EasternStandard · 27/06/2025 12:34

I’m not sure how we can afford it.

Tax rises just result in more cuts and people opting out by leaving or other.

We can’t - demographics mean our ‘model’ no longer works. Pensions don’t work. The NHS doesn’t work. PIP doesn’t work.

All need radically funding reform - and, truthfully, we need to change our expectations on what they can deliver.

And as you can see from this thread, there is definitely ‘empathy fatigue’, with people starting to lose interest in funding these services for large numbers of people when they don’t feel they’re properly administered / going to the right people etc.

I think these is for example huge scepticism that so many people truly need PIP. That’s not saying ‘oh I don’t want disabled people to get any help’ - it’s people saying ‘are we actually giving money to the right people, and do all of them need it’.

Interested in this thread?

Then you might like threads about these subjects:

JustASmallBear · 27/06/2025 12:38

EasternStandard · 27/06/2025 11:43

Higher taxes are a bad idea. Labour are already slowing growth.

Higher taxes are theoretically a good idea. Look at the countries with high taxes where they equate to higher standards of living.
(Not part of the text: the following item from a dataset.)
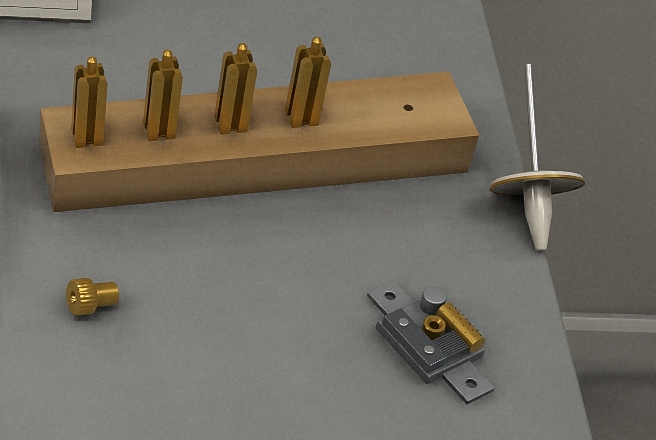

In this country, higher taxes are completely pointless because we have such awful governments, and over the last god knows how many decades they've wasted so much money.

And I'm talking about every government. I don't care who they say they are politically, the whole lot of them just waste money one way or another. So I wouldn't want to pay higher taxes on that basis.

Show me some evidence that higher taxes are actually doing some good instead of just randomly plugging holes and I'll be happy to pay them.

PreetyinPurple · 27/06/2025 12:39

Why don’t they sort out companies who don’t pay people properly and need to be topped up by UC first. Or help create some jobs, the dial back on remote working is a disaster for disabled people.
They can talk about offering support for disabled people to work, I want to see it first. Many companies think that slapping a flag on something is ‘access’. Look at train companies painting their trains with pride flags and then not offering ramps for wheelchair users.

If you want disabled people to work, including those with mental problems. You need to change the system first.

Viviennemary · 27/06/2025 12:39

IShouldNotCoco · 27/06/2025 12:31

Did you receive furlough payments during the pandemic?

if so, you don’t have any right to begrudge people in genuine need now. Which PIP claimants are. It’s incredibly difficult to get PIP in any situation.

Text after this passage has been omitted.